Ш е в л я к о в (шагая по комнате, продолжает рассказ). …Вот как же? Вот так же: немного замешкался парень — и вся недолга! Шестьдесят тонн как ахнет на руку… Правда, он сам виноват, работал без ограждения. Но вы-то, вы-то ведь знали, что старым ограждением рабочие не пользуются, вы взялись сделать новую защиту! Почему же до сих пор не выполнили заказ? (Вынув трубку и хлопая себя по карманам.) Где я, к шуту, табак свой оставил?

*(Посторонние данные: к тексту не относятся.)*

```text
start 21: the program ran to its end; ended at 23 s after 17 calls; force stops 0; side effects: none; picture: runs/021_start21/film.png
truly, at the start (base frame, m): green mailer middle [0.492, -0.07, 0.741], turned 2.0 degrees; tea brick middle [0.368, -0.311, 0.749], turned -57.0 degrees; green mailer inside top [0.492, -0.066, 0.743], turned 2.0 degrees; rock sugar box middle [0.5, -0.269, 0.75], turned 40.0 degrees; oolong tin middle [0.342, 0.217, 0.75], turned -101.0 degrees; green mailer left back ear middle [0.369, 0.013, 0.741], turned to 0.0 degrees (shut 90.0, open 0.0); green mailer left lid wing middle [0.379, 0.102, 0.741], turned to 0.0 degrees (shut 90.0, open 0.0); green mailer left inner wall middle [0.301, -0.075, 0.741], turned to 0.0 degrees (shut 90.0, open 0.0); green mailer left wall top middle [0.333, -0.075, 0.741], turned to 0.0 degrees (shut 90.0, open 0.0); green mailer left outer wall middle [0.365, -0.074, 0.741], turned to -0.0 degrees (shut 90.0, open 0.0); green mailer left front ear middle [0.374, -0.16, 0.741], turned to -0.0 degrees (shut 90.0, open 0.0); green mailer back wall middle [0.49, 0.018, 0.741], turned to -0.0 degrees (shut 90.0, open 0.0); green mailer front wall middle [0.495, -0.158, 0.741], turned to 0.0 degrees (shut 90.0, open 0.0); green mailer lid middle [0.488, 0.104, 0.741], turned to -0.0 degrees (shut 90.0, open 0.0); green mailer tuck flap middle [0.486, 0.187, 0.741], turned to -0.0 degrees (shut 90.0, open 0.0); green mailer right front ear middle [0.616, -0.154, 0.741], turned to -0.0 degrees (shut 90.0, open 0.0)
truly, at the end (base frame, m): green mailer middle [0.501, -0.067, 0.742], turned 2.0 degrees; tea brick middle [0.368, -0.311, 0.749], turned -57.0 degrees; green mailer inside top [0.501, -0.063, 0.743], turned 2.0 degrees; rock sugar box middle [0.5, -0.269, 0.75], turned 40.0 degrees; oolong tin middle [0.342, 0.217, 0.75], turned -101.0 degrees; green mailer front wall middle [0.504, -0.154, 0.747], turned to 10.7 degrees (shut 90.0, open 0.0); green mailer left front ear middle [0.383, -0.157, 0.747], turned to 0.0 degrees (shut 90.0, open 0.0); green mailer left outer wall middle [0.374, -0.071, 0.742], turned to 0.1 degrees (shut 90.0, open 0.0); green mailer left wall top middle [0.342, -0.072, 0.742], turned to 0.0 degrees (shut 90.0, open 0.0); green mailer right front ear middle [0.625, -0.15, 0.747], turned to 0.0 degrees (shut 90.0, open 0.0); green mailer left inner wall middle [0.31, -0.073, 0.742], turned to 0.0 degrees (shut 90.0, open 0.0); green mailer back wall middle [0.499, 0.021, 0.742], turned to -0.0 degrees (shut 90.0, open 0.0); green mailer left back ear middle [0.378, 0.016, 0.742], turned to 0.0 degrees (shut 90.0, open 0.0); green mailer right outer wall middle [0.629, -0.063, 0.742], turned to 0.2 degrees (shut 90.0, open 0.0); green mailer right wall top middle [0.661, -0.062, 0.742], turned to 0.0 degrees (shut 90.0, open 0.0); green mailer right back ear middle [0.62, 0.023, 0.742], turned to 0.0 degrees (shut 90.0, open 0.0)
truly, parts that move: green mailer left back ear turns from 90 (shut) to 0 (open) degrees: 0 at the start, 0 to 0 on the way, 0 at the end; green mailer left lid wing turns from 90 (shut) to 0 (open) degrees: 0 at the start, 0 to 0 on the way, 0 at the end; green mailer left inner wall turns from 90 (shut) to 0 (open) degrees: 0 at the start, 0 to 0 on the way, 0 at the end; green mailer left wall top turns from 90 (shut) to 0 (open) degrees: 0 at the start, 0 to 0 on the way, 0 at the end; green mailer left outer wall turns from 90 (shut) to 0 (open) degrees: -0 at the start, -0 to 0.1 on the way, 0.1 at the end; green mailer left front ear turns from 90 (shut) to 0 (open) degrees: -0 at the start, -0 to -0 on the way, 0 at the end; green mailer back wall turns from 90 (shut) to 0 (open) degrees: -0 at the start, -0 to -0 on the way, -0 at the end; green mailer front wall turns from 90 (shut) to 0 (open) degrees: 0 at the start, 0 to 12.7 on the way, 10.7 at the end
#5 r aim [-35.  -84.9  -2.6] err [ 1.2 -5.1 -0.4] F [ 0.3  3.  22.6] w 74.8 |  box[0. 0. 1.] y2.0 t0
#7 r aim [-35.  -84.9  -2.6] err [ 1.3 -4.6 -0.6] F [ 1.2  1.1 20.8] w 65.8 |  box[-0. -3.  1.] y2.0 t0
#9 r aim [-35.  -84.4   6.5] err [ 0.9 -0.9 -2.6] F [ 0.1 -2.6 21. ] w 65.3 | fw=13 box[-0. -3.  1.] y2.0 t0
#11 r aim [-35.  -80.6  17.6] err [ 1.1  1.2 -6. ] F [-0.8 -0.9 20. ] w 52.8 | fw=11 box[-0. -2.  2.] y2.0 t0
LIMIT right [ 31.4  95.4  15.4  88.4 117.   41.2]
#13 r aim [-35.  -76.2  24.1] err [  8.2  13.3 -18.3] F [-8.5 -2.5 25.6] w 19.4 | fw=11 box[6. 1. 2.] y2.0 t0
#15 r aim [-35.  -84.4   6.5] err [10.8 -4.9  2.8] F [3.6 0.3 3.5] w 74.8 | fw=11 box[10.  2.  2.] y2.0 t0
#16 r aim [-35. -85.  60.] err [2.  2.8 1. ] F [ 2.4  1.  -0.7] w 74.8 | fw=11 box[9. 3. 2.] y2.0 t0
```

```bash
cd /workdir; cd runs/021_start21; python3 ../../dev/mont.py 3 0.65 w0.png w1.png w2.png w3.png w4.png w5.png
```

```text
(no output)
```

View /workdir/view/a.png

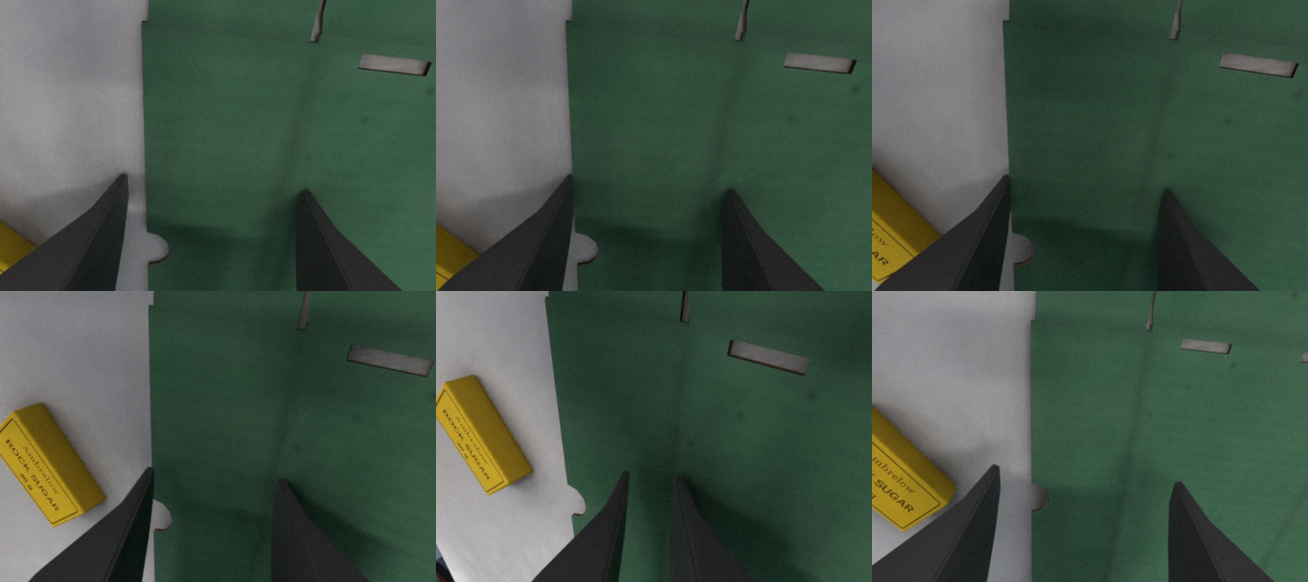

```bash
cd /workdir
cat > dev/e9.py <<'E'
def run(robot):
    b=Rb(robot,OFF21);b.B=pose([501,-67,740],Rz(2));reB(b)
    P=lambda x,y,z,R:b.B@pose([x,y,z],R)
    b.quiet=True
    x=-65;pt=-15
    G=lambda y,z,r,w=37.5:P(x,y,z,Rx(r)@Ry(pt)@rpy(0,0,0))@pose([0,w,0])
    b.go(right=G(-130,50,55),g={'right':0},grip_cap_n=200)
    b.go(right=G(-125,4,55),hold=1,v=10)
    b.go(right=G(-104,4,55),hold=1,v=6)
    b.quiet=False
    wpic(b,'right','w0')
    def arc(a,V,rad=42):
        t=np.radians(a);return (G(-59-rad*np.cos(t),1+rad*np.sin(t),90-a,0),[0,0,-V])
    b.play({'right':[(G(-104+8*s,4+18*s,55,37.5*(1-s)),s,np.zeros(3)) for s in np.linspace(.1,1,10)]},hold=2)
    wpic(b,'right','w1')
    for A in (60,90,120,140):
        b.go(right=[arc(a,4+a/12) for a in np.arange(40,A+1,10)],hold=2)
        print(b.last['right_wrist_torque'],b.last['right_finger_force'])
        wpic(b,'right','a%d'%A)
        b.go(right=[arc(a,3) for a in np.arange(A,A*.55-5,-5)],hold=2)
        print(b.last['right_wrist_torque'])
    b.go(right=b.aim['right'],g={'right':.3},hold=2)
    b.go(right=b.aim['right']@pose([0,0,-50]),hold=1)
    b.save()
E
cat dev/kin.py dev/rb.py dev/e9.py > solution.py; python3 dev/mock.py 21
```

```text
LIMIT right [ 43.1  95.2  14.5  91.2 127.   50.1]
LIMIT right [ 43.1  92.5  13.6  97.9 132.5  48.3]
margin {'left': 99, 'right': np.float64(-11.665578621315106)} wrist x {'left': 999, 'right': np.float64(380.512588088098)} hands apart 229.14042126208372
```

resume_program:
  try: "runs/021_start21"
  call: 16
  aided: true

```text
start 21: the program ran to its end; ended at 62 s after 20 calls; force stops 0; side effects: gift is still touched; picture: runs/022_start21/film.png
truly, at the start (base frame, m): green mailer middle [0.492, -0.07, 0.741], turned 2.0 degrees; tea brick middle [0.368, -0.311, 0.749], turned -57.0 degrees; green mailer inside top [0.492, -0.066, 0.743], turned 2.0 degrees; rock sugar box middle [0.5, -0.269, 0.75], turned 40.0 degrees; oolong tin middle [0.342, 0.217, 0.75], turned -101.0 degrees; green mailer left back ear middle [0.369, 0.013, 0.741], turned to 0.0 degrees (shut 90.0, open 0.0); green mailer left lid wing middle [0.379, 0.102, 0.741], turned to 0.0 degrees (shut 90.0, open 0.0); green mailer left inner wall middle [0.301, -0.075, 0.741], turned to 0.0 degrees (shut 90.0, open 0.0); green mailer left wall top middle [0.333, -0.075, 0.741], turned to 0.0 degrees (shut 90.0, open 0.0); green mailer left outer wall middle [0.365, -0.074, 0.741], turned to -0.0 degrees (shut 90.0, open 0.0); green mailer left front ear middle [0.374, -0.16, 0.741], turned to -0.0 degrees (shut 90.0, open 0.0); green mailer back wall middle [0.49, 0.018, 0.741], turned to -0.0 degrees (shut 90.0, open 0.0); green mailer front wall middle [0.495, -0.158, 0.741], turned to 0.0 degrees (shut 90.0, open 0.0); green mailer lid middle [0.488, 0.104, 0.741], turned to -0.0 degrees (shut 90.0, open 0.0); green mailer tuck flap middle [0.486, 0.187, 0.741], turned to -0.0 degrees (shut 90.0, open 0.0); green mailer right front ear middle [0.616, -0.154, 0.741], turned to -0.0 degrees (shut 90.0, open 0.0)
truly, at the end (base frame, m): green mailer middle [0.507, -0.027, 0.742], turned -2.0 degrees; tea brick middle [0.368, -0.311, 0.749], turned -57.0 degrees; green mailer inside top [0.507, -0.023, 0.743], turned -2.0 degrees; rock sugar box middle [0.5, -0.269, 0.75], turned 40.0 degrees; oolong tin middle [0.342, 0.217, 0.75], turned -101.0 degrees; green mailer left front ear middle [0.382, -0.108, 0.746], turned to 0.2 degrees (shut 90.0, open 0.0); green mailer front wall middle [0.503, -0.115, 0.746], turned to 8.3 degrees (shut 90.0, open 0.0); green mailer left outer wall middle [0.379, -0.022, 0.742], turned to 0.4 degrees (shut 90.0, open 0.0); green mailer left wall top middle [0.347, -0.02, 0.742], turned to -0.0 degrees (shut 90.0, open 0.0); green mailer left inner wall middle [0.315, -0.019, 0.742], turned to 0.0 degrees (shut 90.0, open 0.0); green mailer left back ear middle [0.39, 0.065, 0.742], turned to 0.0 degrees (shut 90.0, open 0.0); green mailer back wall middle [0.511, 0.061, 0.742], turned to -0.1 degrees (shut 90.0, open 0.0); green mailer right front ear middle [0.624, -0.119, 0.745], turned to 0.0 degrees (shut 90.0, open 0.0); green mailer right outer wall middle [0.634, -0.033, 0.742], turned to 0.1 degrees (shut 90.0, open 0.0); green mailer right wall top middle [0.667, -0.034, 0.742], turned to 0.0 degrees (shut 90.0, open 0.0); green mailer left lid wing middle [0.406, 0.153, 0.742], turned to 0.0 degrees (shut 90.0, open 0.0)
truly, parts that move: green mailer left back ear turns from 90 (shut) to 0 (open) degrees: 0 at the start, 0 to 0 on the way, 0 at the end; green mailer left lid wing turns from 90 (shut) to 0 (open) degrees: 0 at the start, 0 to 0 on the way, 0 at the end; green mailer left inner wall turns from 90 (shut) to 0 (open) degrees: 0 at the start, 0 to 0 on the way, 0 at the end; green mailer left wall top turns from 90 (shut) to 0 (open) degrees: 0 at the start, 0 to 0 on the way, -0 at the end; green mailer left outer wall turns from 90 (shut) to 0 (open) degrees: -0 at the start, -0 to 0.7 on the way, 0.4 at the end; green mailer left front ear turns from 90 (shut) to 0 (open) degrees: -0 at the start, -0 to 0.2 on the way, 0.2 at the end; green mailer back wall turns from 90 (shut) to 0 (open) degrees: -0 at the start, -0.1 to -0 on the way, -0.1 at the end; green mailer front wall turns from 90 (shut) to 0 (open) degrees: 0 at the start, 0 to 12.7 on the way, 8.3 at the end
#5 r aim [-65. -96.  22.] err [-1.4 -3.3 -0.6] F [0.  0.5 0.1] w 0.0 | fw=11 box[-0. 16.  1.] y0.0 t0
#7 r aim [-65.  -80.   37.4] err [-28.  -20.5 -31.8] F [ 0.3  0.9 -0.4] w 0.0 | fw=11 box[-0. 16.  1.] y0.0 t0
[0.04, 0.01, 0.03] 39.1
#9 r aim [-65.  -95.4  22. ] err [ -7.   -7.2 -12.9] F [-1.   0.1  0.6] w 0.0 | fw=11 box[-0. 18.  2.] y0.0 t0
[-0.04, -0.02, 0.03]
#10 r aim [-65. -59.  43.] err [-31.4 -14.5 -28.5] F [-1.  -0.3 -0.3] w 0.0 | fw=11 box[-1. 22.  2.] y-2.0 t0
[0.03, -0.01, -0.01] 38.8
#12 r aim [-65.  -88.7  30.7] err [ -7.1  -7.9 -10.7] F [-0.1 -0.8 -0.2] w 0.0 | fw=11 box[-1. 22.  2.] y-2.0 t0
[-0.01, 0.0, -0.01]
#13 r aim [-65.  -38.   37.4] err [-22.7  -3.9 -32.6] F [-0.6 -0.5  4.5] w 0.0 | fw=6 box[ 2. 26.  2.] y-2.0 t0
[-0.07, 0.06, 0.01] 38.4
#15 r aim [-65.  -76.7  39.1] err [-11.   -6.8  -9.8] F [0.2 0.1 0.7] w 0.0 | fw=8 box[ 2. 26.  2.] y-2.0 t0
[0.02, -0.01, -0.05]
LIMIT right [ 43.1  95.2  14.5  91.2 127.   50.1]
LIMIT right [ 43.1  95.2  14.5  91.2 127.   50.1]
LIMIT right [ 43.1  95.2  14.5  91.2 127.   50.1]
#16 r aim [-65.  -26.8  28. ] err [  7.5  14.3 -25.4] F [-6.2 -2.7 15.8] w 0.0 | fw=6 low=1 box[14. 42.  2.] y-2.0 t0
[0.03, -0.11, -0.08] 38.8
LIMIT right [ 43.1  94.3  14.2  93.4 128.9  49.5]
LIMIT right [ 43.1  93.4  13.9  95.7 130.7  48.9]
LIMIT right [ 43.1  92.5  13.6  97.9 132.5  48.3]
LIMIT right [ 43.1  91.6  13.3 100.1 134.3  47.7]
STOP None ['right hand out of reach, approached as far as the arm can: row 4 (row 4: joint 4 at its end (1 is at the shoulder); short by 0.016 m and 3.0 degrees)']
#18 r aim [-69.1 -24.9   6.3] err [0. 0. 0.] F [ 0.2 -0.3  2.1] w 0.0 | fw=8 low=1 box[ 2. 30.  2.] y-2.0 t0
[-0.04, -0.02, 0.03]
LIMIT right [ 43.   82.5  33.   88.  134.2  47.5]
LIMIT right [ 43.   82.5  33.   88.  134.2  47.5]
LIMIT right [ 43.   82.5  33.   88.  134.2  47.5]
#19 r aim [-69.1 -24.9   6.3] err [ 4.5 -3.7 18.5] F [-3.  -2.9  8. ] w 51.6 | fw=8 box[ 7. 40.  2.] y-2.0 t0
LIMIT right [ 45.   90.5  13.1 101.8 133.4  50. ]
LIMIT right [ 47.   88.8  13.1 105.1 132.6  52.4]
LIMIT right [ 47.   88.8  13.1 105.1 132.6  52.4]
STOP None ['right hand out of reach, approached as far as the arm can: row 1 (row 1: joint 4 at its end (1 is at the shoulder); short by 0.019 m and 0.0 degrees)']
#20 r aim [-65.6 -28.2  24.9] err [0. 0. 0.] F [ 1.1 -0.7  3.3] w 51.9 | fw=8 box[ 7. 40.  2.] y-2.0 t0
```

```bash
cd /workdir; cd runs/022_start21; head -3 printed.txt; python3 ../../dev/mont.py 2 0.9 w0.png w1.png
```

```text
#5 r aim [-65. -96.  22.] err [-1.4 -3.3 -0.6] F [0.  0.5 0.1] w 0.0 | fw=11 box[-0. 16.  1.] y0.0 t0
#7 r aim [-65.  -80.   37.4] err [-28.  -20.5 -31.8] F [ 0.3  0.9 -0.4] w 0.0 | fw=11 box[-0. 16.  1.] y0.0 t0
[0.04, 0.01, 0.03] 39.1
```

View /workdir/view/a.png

А пропади он пропадом!.. Дай папиросу! (Крошит поданную Адамовым папиросу в трубку, закуривает.)
А д а м о в. Н-да, сюрпризец, ничего не скажешь.
Ш е в л я к о в. Ну нет, сказать кое-что вам все-таки придется! Отдел не меньше виноват, чем сам рабочий! Черт вас не поймет. И ведь трудились вы все время вроде неплохо, отлично даже трудились! (Кричит.) Что случилось? Объясни, почему замариновали такое важное задание? Губы кусаешь… Имей в виду, ты в первую голову ответишь, Артемий Николаевич!
А д а м о в (угрюмо). Шишки на Макара валятся: старая истина.